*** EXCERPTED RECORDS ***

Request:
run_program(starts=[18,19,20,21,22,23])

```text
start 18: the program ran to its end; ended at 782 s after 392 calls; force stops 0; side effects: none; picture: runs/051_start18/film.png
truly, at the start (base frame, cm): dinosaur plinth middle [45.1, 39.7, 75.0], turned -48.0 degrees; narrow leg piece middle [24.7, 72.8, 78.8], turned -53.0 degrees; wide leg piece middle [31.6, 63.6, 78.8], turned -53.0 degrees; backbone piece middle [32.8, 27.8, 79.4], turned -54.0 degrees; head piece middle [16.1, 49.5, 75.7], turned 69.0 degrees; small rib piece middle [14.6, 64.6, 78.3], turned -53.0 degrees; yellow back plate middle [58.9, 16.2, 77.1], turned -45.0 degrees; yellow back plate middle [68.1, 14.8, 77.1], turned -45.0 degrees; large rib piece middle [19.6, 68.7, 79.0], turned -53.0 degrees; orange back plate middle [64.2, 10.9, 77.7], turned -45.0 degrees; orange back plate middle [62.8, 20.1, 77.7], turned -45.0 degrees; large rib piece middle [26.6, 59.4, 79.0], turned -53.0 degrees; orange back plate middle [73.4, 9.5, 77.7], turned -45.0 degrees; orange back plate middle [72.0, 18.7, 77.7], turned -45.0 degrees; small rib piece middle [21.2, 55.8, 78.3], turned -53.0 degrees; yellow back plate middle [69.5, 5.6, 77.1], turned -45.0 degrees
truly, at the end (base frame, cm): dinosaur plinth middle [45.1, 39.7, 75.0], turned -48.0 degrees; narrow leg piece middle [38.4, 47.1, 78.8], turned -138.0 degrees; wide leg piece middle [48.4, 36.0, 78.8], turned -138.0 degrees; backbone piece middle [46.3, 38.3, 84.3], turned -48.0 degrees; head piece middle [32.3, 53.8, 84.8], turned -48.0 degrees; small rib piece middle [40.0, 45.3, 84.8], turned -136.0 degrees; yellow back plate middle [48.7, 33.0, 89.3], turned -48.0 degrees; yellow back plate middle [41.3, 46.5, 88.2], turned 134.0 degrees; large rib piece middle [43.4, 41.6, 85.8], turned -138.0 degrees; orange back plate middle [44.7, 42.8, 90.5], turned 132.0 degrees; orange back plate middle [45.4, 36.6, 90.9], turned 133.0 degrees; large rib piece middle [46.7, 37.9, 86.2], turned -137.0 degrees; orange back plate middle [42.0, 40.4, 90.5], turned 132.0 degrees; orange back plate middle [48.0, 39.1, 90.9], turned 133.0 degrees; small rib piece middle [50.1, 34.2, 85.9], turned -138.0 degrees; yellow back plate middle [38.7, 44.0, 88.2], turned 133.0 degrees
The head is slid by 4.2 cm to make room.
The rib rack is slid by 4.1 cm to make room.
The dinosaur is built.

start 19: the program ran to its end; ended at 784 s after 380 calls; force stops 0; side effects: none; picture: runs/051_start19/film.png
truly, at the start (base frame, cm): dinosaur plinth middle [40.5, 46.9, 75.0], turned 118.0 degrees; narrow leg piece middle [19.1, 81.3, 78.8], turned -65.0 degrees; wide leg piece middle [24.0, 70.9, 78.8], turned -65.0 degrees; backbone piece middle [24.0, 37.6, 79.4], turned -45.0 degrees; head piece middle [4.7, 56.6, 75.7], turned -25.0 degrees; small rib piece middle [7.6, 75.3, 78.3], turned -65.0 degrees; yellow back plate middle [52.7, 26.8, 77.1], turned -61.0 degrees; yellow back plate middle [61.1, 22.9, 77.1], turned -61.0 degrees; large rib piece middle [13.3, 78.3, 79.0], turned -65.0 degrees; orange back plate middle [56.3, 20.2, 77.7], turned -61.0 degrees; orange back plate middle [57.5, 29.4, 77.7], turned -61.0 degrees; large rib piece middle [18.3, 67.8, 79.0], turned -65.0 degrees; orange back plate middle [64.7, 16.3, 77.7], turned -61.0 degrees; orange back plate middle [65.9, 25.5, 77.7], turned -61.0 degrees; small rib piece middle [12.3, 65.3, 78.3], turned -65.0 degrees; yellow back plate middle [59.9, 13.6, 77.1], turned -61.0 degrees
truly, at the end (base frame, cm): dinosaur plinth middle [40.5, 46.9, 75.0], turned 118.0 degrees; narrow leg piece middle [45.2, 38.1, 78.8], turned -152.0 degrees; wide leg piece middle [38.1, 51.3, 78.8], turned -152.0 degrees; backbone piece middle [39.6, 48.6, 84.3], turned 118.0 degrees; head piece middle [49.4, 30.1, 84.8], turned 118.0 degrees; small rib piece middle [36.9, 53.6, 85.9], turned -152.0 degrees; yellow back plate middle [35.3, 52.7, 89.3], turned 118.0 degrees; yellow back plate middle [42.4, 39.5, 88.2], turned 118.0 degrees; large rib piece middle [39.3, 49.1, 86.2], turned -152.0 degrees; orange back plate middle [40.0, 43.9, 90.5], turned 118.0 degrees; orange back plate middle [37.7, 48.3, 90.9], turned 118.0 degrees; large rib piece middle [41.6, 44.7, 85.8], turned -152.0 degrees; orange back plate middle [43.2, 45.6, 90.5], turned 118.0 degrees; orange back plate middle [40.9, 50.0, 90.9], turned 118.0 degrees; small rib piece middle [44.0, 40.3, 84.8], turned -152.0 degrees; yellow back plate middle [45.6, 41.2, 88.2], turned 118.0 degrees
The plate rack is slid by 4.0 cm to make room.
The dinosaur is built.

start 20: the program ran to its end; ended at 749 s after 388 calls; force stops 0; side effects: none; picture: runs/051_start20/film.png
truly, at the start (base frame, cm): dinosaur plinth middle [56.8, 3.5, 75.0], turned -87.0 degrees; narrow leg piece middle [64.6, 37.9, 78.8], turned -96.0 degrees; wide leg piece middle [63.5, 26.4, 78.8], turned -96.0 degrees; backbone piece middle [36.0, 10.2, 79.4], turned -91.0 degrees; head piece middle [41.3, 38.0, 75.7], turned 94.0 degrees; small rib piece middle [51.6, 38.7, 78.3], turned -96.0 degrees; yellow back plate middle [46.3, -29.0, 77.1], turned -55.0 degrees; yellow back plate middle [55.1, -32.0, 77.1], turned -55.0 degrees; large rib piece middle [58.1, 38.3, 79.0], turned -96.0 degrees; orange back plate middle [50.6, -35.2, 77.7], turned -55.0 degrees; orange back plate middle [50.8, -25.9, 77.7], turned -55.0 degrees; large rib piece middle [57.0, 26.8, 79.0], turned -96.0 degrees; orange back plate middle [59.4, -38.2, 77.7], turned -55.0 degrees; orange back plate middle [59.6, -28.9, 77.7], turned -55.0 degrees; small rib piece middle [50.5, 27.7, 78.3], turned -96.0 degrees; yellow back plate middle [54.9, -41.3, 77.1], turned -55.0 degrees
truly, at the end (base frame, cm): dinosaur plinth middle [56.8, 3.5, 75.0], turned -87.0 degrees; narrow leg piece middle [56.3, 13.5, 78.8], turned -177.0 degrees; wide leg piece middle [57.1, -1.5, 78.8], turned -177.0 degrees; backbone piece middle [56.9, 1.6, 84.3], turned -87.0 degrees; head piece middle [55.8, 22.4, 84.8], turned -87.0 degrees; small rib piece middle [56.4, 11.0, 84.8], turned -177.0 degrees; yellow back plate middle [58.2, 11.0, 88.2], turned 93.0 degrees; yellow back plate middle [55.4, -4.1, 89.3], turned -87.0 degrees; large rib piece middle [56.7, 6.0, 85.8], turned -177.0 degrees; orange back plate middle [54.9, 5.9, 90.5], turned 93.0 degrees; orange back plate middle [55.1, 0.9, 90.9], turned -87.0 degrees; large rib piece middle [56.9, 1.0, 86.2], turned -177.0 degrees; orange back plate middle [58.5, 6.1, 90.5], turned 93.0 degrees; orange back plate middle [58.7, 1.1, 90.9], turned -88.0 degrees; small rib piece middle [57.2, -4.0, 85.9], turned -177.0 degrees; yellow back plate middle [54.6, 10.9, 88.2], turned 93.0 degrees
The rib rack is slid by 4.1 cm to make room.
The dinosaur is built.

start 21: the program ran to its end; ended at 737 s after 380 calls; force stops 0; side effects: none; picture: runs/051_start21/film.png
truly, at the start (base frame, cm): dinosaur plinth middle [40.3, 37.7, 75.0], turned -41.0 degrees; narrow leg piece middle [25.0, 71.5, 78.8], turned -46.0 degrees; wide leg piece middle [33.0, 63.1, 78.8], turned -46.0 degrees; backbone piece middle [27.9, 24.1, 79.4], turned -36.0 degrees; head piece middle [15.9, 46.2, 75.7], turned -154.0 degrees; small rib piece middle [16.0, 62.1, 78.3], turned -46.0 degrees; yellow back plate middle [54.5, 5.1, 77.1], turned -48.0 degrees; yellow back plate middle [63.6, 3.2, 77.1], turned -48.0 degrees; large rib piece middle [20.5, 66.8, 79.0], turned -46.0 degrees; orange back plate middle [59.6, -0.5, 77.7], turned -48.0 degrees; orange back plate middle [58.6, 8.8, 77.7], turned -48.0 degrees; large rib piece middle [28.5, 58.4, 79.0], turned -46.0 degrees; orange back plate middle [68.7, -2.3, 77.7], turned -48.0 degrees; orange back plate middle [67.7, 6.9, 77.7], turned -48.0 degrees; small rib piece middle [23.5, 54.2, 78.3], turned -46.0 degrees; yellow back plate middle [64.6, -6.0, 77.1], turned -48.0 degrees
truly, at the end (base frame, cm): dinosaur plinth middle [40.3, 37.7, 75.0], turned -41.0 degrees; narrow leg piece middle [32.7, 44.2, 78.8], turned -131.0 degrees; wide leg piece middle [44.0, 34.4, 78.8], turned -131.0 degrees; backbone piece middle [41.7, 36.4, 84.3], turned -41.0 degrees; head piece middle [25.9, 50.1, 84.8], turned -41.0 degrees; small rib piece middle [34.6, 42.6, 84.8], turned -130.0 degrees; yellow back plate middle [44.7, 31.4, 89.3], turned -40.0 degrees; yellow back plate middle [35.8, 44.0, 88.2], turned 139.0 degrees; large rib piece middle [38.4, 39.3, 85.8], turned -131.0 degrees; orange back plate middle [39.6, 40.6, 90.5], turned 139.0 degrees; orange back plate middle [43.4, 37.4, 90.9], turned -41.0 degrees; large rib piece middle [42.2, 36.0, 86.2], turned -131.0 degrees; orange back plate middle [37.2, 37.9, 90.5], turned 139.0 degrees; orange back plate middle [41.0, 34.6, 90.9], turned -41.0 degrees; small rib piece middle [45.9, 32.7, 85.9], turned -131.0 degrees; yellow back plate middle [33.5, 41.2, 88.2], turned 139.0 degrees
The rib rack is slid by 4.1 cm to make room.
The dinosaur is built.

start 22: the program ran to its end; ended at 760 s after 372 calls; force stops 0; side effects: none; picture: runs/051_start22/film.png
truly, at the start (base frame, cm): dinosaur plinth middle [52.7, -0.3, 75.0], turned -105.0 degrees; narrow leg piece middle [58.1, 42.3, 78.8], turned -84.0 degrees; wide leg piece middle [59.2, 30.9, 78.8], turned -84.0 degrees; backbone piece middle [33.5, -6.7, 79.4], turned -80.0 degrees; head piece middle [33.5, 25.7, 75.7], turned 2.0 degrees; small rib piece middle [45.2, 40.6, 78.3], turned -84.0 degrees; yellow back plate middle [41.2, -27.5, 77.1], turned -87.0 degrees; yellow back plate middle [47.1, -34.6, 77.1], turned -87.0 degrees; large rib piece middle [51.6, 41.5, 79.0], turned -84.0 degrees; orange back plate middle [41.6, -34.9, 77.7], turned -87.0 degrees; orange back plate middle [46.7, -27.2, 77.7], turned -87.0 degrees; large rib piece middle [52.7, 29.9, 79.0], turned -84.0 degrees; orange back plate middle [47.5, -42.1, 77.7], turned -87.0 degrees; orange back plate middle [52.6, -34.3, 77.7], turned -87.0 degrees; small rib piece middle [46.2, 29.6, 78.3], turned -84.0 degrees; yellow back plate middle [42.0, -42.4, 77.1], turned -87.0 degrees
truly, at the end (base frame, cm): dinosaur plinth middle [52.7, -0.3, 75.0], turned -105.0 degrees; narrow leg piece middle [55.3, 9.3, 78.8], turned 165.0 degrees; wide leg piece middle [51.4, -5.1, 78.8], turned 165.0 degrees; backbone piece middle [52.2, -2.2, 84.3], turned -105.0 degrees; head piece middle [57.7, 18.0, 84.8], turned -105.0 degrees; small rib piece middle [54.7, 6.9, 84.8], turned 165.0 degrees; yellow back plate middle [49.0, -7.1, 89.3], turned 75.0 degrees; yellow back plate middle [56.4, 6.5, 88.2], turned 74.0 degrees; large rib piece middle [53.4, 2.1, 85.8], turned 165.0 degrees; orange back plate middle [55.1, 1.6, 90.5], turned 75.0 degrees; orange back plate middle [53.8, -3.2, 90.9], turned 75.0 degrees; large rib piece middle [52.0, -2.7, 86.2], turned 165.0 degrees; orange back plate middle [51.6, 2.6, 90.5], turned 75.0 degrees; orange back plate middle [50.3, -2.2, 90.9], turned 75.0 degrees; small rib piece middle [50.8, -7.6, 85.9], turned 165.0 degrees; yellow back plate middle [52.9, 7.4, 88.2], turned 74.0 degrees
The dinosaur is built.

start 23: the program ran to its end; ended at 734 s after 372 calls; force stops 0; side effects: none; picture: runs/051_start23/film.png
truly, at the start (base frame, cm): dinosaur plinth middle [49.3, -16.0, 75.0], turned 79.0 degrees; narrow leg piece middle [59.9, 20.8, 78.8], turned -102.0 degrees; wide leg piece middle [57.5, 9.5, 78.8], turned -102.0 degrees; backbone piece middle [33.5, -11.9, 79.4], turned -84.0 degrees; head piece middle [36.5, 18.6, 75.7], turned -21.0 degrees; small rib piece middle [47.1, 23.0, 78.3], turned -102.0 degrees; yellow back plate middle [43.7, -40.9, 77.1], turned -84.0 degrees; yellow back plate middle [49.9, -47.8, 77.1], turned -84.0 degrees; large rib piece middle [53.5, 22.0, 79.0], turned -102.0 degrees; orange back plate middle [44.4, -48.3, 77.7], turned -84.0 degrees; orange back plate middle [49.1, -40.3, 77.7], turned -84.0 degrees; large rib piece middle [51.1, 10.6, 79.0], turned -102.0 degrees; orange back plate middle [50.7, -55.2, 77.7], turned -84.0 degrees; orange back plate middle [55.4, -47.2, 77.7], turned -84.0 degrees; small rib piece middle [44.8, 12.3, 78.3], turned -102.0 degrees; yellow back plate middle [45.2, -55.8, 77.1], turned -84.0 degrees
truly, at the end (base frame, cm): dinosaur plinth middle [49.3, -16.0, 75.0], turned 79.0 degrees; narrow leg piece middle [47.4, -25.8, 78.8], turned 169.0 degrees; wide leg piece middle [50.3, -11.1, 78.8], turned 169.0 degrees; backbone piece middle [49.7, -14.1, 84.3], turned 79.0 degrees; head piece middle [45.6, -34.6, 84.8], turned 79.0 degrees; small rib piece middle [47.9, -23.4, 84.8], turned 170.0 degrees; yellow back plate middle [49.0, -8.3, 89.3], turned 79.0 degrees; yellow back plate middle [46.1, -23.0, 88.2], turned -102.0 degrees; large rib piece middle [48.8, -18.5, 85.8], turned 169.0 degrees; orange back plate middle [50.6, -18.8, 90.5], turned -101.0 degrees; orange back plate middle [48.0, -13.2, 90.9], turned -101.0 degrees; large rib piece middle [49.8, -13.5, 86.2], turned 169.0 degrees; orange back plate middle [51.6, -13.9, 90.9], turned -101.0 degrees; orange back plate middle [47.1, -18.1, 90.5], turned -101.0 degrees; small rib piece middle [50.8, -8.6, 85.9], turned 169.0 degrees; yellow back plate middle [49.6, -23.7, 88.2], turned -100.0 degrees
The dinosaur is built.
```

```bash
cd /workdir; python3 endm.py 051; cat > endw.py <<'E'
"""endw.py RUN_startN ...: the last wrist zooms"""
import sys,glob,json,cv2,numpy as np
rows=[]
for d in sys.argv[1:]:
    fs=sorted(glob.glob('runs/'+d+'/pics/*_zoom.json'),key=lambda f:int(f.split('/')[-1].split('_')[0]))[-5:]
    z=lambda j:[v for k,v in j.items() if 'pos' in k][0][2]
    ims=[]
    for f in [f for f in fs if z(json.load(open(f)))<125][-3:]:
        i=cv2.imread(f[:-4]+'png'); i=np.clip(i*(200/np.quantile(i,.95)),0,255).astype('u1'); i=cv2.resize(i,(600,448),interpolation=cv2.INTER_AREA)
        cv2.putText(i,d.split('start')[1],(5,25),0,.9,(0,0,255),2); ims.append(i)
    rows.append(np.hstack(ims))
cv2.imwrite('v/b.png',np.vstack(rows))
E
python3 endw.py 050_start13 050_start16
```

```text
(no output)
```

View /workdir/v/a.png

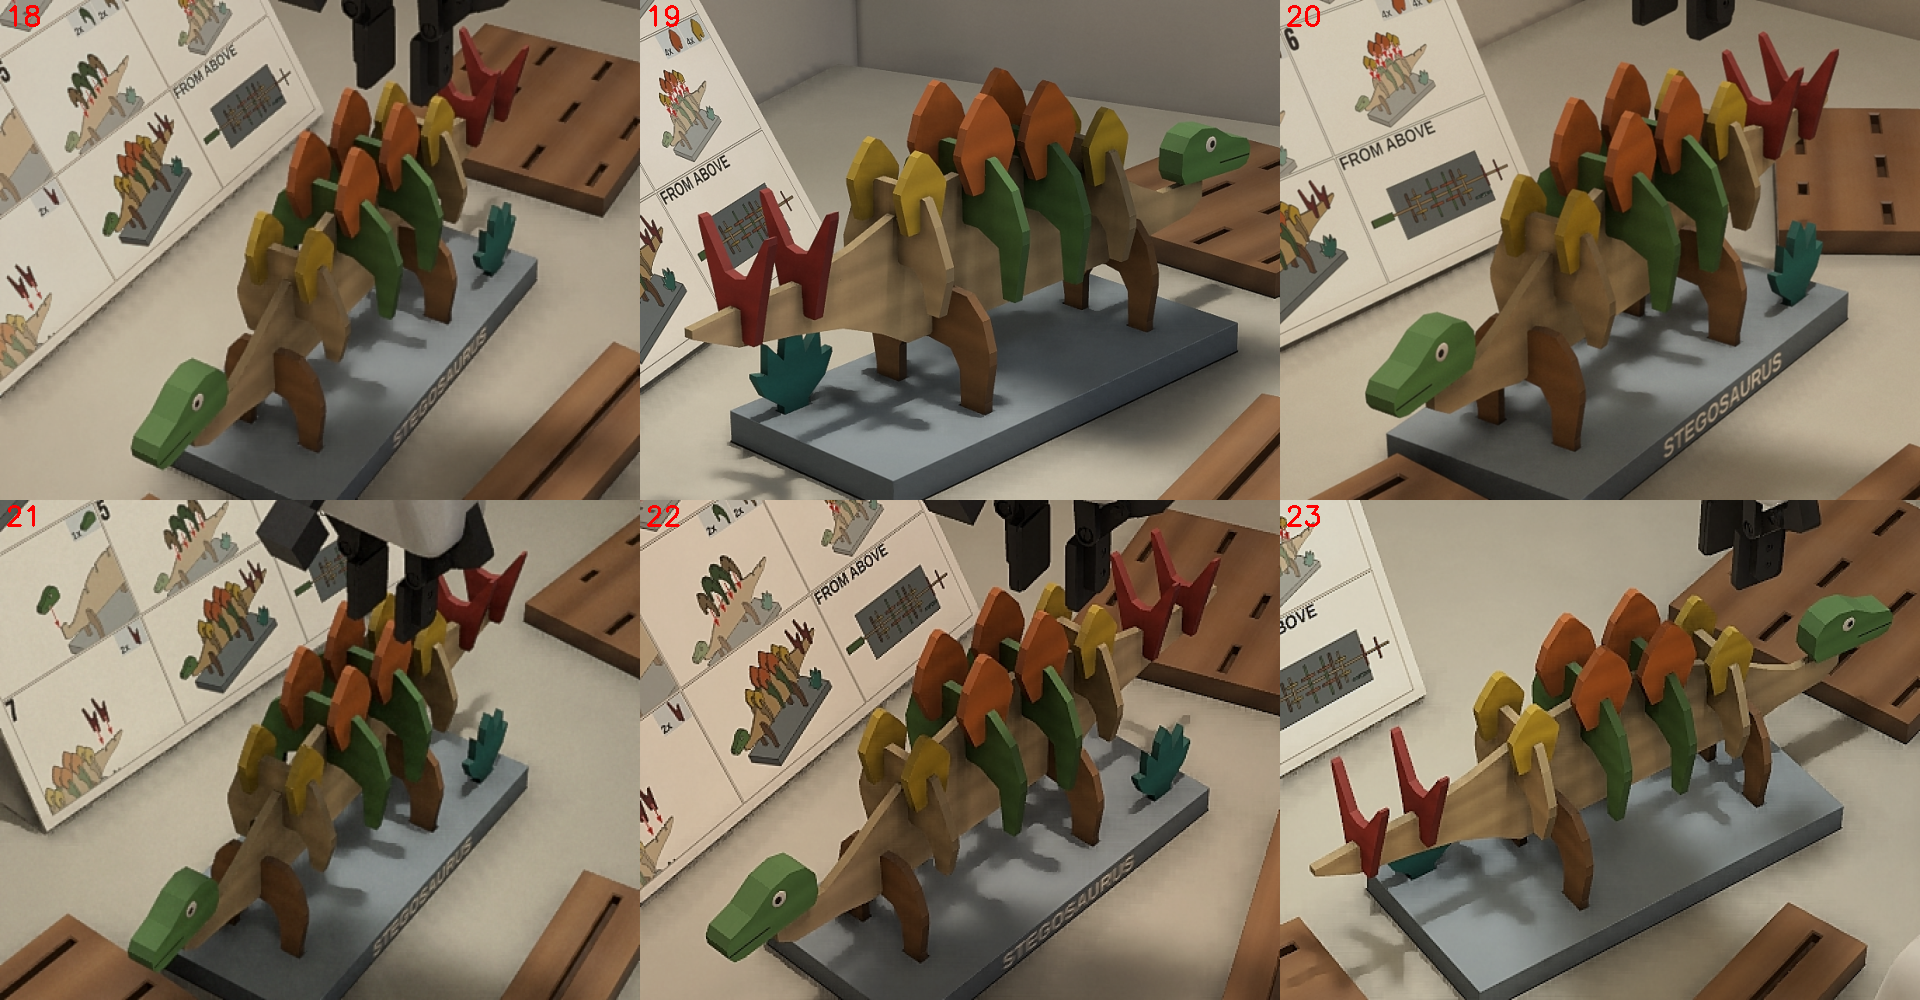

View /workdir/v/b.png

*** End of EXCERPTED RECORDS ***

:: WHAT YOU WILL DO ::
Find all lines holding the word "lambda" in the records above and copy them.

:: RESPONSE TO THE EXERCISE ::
    fs=sorted(glob.glob('runs/'+d+'/pics/*_zoom.json'),key=lambda f:int(f.split('/')[-1].split('_')[0]))[-5:]
    z=lambda j:[v for k,v in j.items() if 'pos' in k][0][2]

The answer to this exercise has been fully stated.